13. A vehicle comprising:
one or more control units (102, 103),
a telematics unit (201),
a charger (105),
an electronic component (104),
one or more electrical loads, said electrical loads includes one or more high voltage loads and one or more low voltage loads,
wherein, the charger (105) being configured to provide a high voltage electrical power to the one or more high electrical loads in the vehicle, and
wherein the charger (105) being connected to the electronic component (104), the electronic component (104) being configured to provide low voltage electrical power to the one or more low voltage electrical loads in the vehicle.

14. The vehicle as claimed in claim 13, wherein one of the control units (102, 103) being configured to trigger the telematics unit (201), and the telematics unit (201) being configured to monitor the health status of the high voltage loads and the low voltage electrical loads in the vehicle to alert a user in case of any malfunctions.
15. The vehicle as claimed in claim 13, wherein an electrical inlet being connected to the electronic component (104), an output of the electronic component (104) being transmitted to one of said one or more control units (102, 103), one or more sensors, and one or more actuators (101) when one or more batteries (106) being removed from the vehicle.
16. The vehicle as claimed in claim 13, wherein one or more electronic components (104) includes a DC-DC converter.
17. The vehicle as claimed in claim 13, wherein said control units (102, 103) include a first control unit (102) and a second control unit (103).
18. The vehicle as claimed in claim 13, wherein said first control unit (102) being a vehicle control unit and said second control unit (103) is a keyless electronic control unit (600).
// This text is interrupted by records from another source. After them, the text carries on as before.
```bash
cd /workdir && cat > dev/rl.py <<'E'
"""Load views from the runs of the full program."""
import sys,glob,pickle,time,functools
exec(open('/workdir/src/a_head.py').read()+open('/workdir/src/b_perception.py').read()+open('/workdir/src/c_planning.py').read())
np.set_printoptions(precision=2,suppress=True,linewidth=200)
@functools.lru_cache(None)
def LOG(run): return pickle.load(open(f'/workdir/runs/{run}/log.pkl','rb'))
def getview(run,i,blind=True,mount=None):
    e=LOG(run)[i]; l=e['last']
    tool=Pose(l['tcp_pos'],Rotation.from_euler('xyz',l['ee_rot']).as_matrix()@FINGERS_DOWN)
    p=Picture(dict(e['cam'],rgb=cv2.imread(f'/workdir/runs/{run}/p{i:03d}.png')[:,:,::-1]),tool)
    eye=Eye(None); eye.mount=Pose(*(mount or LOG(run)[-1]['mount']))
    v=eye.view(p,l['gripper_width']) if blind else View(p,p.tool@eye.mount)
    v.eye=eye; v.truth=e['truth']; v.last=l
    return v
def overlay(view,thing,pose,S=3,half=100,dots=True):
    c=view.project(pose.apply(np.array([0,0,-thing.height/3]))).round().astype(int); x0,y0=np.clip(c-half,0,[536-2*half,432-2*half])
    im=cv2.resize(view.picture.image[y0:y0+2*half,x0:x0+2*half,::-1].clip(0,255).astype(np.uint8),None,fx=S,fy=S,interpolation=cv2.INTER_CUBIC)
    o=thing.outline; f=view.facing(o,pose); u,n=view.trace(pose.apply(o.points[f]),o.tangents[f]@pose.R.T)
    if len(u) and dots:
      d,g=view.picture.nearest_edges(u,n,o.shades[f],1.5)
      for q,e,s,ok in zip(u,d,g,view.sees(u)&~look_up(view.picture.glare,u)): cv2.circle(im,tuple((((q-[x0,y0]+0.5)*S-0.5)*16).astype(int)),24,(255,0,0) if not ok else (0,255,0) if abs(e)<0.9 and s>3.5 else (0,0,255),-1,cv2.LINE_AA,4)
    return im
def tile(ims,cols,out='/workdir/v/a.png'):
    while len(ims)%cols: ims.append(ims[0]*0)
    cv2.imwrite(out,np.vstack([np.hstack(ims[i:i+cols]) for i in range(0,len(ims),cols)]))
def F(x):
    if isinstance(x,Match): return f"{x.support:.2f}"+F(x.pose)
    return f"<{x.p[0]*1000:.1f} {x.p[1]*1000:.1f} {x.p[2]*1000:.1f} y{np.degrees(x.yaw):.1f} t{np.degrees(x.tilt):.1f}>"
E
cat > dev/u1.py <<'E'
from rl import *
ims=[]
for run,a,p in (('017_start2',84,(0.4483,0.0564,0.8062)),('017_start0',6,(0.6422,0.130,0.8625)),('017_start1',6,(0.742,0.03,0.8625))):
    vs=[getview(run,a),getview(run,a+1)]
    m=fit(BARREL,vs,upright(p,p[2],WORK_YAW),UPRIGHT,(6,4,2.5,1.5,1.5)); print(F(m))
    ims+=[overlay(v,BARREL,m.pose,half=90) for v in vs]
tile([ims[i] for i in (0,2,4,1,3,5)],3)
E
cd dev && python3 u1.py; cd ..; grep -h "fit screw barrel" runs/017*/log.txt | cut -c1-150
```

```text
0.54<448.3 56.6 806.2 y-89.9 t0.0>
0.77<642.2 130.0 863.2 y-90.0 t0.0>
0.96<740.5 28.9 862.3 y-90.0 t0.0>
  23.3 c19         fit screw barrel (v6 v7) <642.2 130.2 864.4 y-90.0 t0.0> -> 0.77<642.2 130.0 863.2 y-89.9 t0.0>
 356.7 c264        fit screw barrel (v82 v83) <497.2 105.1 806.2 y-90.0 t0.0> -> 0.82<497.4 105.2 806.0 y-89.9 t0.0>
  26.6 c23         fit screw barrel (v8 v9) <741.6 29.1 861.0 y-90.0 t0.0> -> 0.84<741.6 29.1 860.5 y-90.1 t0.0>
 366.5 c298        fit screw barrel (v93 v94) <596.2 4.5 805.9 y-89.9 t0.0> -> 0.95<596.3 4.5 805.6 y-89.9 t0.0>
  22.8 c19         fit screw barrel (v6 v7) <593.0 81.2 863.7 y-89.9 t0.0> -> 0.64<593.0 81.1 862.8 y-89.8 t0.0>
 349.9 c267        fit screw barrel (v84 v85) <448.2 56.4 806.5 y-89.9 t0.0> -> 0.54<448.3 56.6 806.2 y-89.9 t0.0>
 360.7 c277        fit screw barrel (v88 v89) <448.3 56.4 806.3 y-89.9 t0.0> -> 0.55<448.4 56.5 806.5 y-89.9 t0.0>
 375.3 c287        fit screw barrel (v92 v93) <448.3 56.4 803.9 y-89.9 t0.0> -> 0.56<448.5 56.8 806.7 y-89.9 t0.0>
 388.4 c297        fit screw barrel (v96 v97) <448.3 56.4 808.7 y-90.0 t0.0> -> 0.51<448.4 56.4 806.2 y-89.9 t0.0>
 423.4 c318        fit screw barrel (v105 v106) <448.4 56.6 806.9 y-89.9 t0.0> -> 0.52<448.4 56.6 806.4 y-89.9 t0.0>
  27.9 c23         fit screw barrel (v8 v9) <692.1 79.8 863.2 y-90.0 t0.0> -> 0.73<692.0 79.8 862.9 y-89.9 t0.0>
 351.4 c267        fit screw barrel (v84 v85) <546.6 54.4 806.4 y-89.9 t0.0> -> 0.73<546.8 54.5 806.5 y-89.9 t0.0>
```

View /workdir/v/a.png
19. The vehicle as claimed in claim 13, wherein the secondary battery being configured to transmit electrical power to one of the first control unit (102), the second control unit (103), the first sensor, the second sensor, and the actuator (101) when the at least primary battery being removed from the vehicle.
20. The vehicle as claimed in claim 13, wherein the output of the electronic component (104) being transmitted to a secondary battery (301).